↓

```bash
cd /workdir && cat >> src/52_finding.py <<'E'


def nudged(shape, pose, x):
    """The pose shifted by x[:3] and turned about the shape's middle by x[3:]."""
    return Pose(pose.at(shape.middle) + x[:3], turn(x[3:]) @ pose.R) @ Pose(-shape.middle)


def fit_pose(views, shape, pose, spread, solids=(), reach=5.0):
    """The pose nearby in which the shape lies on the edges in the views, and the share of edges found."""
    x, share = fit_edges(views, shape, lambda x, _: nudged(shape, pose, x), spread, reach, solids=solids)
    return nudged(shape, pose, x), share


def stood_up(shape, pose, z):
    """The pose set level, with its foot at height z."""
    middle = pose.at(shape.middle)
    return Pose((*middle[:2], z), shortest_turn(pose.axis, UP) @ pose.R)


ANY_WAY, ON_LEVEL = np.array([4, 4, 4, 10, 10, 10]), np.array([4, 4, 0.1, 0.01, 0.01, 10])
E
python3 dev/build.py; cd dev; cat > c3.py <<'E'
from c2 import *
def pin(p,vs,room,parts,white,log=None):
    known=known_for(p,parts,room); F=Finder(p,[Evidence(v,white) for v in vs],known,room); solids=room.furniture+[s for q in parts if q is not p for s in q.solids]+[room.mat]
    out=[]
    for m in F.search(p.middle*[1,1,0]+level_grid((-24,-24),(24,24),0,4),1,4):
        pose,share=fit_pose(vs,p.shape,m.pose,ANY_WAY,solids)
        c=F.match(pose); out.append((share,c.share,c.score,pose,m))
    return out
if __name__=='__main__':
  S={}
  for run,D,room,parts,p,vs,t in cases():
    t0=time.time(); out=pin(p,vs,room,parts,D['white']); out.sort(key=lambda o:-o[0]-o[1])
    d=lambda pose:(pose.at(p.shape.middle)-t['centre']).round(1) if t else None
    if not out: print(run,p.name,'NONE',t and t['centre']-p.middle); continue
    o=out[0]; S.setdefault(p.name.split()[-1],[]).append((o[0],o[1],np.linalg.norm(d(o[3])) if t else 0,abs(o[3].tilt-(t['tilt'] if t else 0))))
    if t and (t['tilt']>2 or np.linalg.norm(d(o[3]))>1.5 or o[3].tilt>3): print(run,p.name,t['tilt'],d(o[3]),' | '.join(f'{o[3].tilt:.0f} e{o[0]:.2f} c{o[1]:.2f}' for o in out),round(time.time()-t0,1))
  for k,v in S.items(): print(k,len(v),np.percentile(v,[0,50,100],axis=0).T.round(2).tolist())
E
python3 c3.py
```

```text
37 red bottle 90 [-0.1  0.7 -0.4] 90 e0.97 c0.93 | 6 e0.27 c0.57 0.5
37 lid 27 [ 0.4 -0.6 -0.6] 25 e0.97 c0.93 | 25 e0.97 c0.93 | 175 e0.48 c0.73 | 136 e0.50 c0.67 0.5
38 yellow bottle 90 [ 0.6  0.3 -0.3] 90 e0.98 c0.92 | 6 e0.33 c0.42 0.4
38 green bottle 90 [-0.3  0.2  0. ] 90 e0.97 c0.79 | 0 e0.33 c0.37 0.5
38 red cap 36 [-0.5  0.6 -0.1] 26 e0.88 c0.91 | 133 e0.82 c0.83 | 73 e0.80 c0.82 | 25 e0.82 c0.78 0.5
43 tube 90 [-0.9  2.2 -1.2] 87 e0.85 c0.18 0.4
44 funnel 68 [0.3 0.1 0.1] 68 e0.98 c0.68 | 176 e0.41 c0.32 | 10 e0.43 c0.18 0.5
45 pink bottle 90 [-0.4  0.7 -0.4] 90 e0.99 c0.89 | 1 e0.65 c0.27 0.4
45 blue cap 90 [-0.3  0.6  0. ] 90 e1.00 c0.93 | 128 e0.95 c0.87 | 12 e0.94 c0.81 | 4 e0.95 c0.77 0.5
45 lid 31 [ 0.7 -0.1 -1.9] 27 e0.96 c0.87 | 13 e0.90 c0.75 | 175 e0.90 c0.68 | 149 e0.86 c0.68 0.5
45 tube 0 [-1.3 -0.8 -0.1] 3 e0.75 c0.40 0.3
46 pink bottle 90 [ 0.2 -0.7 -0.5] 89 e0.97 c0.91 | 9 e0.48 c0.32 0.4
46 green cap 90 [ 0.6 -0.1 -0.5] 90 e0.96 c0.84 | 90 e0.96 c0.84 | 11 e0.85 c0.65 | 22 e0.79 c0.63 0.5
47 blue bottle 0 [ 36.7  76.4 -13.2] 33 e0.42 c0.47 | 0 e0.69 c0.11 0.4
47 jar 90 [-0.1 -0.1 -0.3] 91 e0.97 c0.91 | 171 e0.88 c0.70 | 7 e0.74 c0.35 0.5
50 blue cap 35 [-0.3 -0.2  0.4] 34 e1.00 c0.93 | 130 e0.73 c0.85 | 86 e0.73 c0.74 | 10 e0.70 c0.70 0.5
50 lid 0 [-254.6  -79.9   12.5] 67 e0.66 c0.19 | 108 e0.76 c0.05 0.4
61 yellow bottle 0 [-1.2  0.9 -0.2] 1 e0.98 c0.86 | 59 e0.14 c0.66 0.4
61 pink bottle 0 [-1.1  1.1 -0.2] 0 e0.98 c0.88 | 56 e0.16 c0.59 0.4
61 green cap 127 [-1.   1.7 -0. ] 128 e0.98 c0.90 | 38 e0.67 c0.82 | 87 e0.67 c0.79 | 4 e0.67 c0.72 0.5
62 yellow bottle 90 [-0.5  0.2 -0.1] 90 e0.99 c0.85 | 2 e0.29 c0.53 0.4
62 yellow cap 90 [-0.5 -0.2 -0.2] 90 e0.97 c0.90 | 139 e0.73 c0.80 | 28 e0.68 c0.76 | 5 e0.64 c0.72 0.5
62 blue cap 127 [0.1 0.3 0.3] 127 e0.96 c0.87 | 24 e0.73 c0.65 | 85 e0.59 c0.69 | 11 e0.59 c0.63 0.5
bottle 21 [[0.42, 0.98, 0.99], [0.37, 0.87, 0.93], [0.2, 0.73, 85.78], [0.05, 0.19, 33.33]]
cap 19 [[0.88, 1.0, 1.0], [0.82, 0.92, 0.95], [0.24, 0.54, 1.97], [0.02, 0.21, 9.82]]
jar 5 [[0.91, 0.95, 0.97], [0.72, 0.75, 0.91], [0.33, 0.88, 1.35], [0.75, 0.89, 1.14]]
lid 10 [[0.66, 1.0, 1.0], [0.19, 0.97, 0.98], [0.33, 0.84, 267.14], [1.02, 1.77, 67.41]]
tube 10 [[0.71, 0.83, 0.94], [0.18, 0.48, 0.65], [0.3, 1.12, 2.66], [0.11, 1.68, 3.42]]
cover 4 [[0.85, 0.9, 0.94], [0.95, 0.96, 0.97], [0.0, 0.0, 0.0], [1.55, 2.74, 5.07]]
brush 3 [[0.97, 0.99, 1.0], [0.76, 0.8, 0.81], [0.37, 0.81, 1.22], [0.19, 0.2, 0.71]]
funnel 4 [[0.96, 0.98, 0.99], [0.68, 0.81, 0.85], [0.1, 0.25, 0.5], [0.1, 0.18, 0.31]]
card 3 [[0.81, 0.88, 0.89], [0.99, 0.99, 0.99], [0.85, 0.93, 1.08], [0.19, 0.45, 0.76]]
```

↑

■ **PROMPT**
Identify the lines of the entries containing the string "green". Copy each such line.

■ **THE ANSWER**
38 green bottle 90 [-0.3  0.2  0. ] 90 e0.97 c0.79 | 0 e0.33 c0.37 0.5
46 green cap 90 [ 0.6 -0.1 -0.5] 90 e0.96 c0.84 | 90 e0.96 c0.84 | 11 e0.85 c0.65 | 22 e0.79 c0.63 0.5
61 green cap 127 [-1.   1.7 -0. ] 128 e0.98 c0.90 | 38 e0.67 c0.82 | 87 e0.67 c0.79 | 4 e0.67 c0.72 0.5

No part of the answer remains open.